Pandangan ini tidak berarti menyamakan Tuhan dengan alam (pantheism). Tuhan tetap transenden, tidak identik dengan ciptaan-Nya. Namun, alam merupakan manifestasi dari kehendak, kebijaksanaan, keindahan, dan kekuasaan-Nya. Karena itu, ketika manusia memandang gunung, laut, hutan, sungai, langit, dan seluruh makhluk hidup, sesungguhnya ia sedang menyaksikan jejak-jejak kehadiran Ilahi yang terpancar dalam alam semesta.
Dalam kerangka ini, hubungan antara "al-Haqq" dan "al-Khalq" bukanlah hubungan yang terpisah secara mutlak. Alam menjadi jembatan yang menghubungkan manusia dengan Tuhan. Setiap unsur alam adalah ayat atau tanda (alamat) yang menunjuk kepada Realitas Yang Maha Tinggi. Al-Qur'an berulang kali mengajak manusia untuk memperhatikan langit, bumi, pergantian siang dan malam, hujan, tumbuhan, dan berbagai fenomena alam sebagai sarana untuk mengenal Tuhan.
Oleh karena itu, kerukunan dengan alam sesungguhnya merupakan bagian dari kerukunan dengan Tuhan. Ketika manusia menjaga hutan, melestarikan sungai, mengurangi pencemaran, dan melindungi keanekaragaman hayati, ia tidak hanya sedang menjalankan tanggung jawab ekologis, tetapi juga sedang menunaikan tanggung jawab teologis. Sebaliknya, ketika manusia merusak lingkungan secara serakah dan destruktif, ia bukan hanya melakukan kesalahan ekologis, melainkan juga melakukan pembangkangan terhadap amanah ketuhanan.

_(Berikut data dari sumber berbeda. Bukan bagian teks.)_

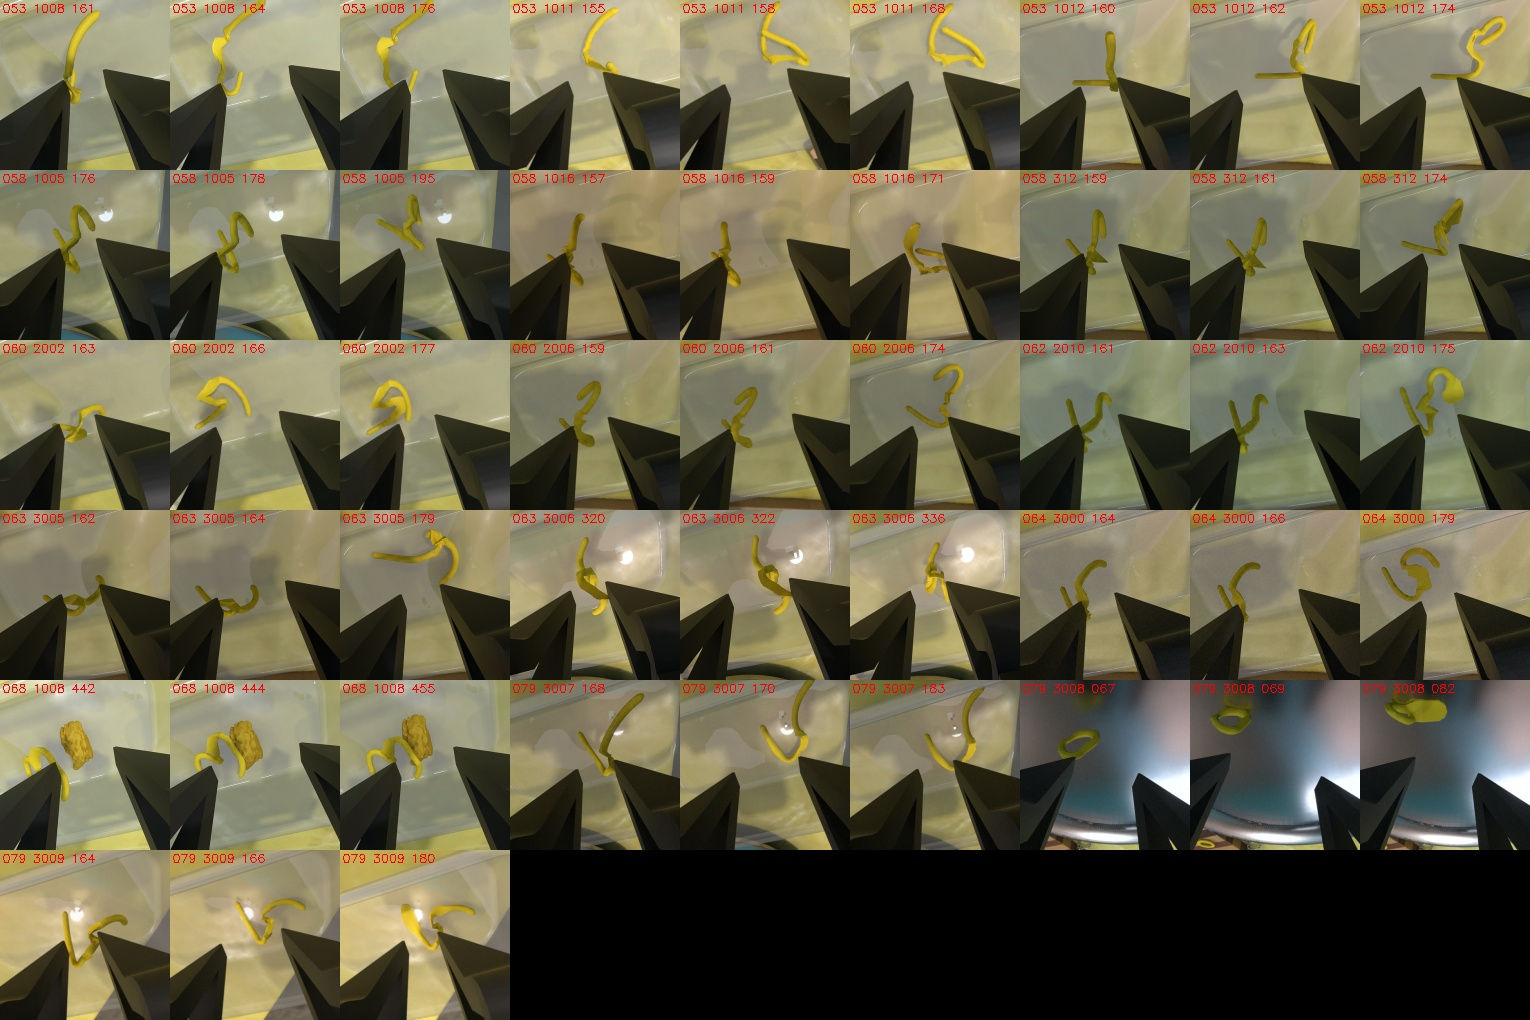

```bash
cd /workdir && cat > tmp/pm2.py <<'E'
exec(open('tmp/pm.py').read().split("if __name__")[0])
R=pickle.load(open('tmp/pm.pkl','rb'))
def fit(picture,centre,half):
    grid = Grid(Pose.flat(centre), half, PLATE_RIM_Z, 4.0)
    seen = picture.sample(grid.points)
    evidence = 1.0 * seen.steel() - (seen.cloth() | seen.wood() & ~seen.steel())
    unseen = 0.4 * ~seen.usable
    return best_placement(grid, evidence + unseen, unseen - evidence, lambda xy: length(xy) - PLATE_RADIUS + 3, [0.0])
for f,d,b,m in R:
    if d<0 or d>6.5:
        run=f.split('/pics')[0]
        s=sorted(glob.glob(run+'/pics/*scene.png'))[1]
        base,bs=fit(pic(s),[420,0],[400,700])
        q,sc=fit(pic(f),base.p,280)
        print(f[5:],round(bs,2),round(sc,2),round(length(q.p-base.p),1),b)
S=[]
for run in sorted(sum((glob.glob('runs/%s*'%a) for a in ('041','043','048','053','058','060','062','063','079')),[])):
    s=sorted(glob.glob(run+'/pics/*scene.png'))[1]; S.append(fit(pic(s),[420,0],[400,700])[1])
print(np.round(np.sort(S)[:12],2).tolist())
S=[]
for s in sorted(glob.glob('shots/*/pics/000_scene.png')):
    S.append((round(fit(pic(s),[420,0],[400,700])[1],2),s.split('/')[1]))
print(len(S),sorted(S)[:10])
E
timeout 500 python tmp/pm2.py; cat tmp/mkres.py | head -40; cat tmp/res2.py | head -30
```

Menurut Prof. Dr. Nasaruddin, MA, selama ini diskursus kerukunan lebih banyak diarahkan pada upaya menjaga hubungan harmonis di tengah keberagaman agama, etnis, dan budaya. Padahal, banyak krisis kemanusiaan justru lahir dari rusaknya hubungan manusia dengan alam. Banjir, longsor, kekeringan, pencemaran lingkungan, dan perubahan iklim pada akhirnya bermuara pada penderitaan manusia itu sendiri.
Karena itu, penghancuran alam berarti penghancuran terhadap medium yang memperkenalkan manusia kepada Tuhan. Hutan yang ditebang secara liar, sungai yang dicemari, laut yang dirusak, dan udara yang dikotori bukan hanya kehilangan fungsi ekologisnya, tetapi juga kehilangan fungsi spiritualnya sebagai ayat-ayat Tuhan yang hidup. Alam adalah "tajalli" dan manifestasi eksistensi Ilahi dalam tatanan kosmos
Ekoteologi Prof. Dr Nasaruddin Umar, MA memiliki dimensi teologis yang sangat kuat.Membangun hubungan harmonis dengan sesama manusia berarti menjaga dimensi sosial kehidupan, sedangkan membangun hubungan harmonis dengan alam berarti menjaga dimensi kosmik kehidupan.
Ekoteologi mengajarkan bahwa perdamaian sejati tidak hanya lahir dari absennya konflik antar manusia, tetapi juga dari hadirnya kesadaran bahwa manusia, alam, dan Tuhan berada dalam satu jaringan relasi yang saling terhubung. Semakin manusia menghormati alam sebagai manifestasi tanda-tanda ketuhanan, semakin kuat pula kesadaran spiritualnya. Sebaliknya, semakin besar kerusakan yang ditimbulkan terhadap alam, semakin jauh manusia dari makna terdalam keberagamaannya.